NEW YORK APPELLATE TERM OF THE SUPREME COURT, FIRST DEPARTMENT
February 9, 2010
ST. LOUIS WEST, INC., PLAINTIFF-RESPONDENT,
TODD S. PICKARD, ESQ., DEFENDANT-APPELLANT, AND
CHAHEE PICKARD, DEFENDANT.
Defendant Todd S. Pickard appeals, as limited by his briefs, from (1) that portion of an order of the Civil Court of the City of New York, New York County (Arthur F. Engoron, J.), dated September 8, 2008, which, upon renewal and reargument, adhered to a prior order granting plaintiff's motion for summary judgment as against him, and (2) a judgment (same court and Judge), entered November 28, 2008, in favor of plaintiff and awarding it damages against him in the principal sum of $7,002.55.
Published by New York State Law Reporting Bureau pursuant to Judiciary Law § 431.

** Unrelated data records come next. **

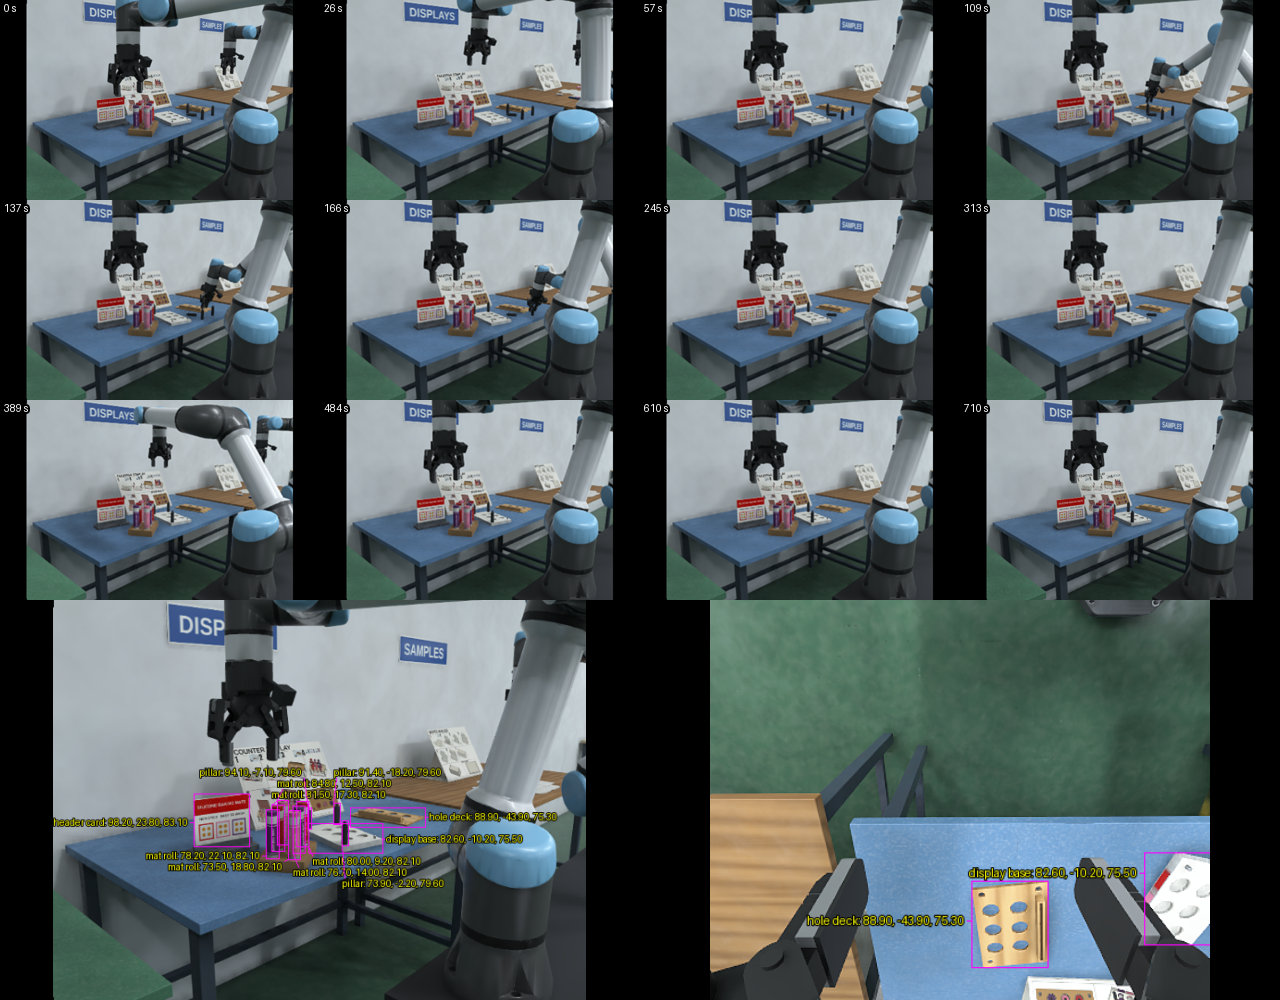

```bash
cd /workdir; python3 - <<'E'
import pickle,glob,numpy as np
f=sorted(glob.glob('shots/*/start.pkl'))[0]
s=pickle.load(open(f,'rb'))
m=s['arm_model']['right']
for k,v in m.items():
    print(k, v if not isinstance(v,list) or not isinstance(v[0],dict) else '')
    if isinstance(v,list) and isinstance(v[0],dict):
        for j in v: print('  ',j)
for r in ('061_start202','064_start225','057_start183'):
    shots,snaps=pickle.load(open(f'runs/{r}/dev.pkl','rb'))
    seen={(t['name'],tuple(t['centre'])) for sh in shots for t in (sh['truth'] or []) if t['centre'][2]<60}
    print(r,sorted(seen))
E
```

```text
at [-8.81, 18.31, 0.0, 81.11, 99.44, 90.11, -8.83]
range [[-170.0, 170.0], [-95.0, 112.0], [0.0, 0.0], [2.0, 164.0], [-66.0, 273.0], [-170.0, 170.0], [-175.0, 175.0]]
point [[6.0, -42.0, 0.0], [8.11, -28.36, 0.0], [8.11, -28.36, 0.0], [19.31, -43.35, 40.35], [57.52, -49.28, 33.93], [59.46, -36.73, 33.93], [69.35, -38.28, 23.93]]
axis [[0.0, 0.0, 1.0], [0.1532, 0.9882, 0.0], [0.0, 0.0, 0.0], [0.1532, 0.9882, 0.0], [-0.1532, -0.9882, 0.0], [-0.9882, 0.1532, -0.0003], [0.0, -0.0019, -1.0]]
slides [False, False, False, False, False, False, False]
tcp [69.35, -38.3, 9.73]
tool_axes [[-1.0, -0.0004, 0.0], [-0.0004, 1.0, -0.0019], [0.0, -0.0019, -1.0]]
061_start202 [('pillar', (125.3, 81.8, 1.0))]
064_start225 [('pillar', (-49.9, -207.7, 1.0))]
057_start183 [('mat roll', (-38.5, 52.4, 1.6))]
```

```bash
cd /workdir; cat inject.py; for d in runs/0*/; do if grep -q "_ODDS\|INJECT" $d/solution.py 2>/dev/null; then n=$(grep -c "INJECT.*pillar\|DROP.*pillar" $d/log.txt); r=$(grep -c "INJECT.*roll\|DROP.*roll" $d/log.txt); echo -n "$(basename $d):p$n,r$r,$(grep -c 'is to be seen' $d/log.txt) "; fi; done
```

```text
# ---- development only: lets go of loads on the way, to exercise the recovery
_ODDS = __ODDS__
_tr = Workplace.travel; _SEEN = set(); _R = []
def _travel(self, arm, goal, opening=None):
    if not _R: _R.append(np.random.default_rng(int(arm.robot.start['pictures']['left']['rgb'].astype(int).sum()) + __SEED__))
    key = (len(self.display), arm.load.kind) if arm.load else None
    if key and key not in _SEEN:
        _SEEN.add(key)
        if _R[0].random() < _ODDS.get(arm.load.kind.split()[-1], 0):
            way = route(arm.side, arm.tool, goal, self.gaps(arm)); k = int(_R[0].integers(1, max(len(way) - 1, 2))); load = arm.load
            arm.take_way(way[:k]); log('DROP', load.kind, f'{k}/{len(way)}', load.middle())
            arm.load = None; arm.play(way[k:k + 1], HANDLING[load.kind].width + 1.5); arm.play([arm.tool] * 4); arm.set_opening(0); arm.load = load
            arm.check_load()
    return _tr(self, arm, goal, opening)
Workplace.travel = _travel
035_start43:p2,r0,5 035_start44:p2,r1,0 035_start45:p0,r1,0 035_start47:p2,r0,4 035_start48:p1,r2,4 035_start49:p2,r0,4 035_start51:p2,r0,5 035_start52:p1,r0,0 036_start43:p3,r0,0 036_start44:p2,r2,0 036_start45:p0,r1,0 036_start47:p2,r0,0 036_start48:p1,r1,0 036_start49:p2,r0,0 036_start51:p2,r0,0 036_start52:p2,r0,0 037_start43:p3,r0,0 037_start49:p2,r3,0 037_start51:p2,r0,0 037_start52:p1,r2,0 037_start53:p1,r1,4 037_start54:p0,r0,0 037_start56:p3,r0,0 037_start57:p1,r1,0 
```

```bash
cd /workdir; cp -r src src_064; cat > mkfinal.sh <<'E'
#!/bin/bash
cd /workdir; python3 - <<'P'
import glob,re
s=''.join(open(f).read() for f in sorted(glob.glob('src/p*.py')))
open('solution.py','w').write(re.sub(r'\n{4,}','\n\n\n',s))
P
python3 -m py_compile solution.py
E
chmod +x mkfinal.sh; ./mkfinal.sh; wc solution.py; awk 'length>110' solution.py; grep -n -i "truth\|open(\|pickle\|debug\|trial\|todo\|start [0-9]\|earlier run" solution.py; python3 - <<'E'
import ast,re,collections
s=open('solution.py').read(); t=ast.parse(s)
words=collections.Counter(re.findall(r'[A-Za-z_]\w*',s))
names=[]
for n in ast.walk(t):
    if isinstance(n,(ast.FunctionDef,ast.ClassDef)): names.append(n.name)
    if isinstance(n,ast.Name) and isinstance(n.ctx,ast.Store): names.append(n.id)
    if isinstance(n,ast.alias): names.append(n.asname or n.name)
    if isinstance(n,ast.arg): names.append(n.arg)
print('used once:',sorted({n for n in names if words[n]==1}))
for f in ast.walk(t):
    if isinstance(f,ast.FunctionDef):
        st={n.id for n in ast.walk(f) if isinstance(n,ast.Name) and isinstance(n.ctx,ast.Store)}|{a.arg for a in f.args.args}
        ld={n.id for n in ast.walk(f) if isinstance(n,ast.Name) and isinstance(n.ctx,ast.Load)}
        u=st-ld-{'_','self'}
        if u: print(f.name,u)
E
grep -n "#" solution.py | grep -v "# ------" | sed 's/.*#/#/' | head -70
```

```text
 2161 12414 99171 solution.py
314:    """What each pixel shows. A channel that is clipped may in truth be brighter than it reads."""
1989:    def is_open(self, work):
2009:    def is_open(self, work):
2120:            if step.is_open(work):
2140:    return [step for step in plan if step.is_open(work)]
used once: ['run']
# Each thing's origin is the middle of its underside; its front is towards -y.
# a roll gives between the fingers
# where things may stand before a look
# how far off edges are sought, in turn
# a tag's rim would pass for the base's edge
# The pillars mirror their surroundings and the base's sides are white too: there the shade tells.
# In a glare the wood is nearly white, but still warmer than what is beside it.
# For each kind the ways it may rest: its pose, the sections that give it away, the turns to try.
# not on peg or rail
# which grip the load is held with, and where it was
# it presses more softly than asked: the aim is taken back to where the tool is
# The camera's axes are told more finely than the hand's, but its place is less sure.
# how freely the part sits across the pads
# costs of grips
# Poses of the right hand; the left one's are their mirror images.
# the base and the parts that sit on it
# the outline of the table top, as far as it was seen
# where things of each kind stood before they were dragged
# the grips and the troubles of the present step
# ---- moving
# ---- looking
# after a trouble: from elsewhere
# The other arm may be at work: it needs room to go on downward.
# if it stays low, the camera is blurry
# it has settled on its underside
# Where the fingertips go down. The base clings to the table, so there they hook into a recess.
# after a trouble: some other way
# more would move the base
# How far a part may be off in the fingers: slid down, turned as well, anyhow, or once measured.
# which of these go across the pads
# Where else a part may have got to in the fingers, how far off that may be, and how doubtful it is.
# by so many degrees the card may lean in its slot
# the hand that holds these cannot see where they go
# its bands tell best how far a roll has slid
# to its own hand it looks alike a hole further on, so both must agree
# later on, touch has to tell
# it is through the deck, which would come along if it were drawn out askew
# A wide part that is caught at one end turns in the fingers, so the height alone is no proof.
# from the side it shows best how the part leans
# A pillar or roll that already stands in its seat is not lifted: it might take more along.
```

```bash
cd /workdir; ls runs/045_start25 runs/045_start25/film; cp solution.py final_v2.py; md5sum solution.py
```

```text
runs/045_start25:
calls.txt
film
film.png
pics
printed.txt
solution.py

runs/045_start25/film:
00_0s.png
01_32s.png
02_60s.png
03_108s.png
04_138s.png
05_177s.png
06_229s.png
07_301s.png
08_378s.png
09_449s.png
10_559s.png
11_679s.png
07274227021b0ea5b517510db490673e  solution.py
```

This opinion is uncorrected and subject to revision before publication in the printed Miscellaneous Reports.
PRESENT: McKeon, P. J., Schoenfeld JJ.
Judgment (Arthur F. Engoron, J.), entered November 28, 2008, reversed, without costs, and judgment directed in favor of defendant Todd S. Pickard dismissing the complaint as against him. The Clerk is directed to enter judgment accordingly. Appeal from order (same Judge), dated September 8, 2008, dismissed, without costs, as subsumed in the appeal from the aforesaid judgment.
Plaintiff, an appellate printer, commenced this action against defendant-appellant Todd S. Pickard (appellant) and defendant Chahee Pickard (Chahee) seeking to recover damages for services plaintiff rendered in connection with defendants' joint appeal from a judgment and orders issued in their prior matrimonial action. The record is clear that plaintiff was retained solely by Chahee's attorney in the matrimonial action, and that plaintiff sent the attorney the invoice for the printing services. Upon settling its claims against Chahee, plaintiff successfully moved for summary judgment against appellant for his putative "share" of the costs of the printing services.
We reverse, and grant appellant summary judgment dismissal, since no basis exists for imposing liability against him. As indicated, appellant was not a party to the contract between plaintiff and Chahee. Given the absence of privity of contract between plaintiff and appellant, appellant may not properly be held liable under a breach of contract theory (see La Barte v Seneca Resources Corp., 285 AD2d 974 ; see also Seaver v Ransom, 224 NY 233 ). Nor may appellant be cast in damages on a quantum meruit theory, since the services were performed for and at the behest of Chahee (see Kagan v K-Tel Entertainment, Inc., 172 AD2d 375, 376 ; see also Gen. Sec. Property & Cas. Co. v American Fleet Mgt. Co., 37 AD3d 345 ), and this despite any benefit that appellant may have derived from plaintiff's services (see Kagan, 172 AD2d at 376). Plaintiff's contention that appellant is liable for his "share" of the costs of the services under 22 NYCRR 600.11(d) is without merit. The cited rule, which provides that the costs of a joint record (or joint appendix) should "be borne equally among the parties," serves only to establish the respective rights and obligations of the parties to an appeal inter se (see Mudge, Rose, Guthrie, Alexander & Ferdon v Penguin A.C. Corp., 221 AD2d 243 ; Greenwald v Trimfoot Co., 221 AD2d 245 ), and does not create an independent right of recovery in favor of a third-party such as plaintiff herein.
THIS CONSTITUTES THE DECISION AND ORDER OF THE COURT.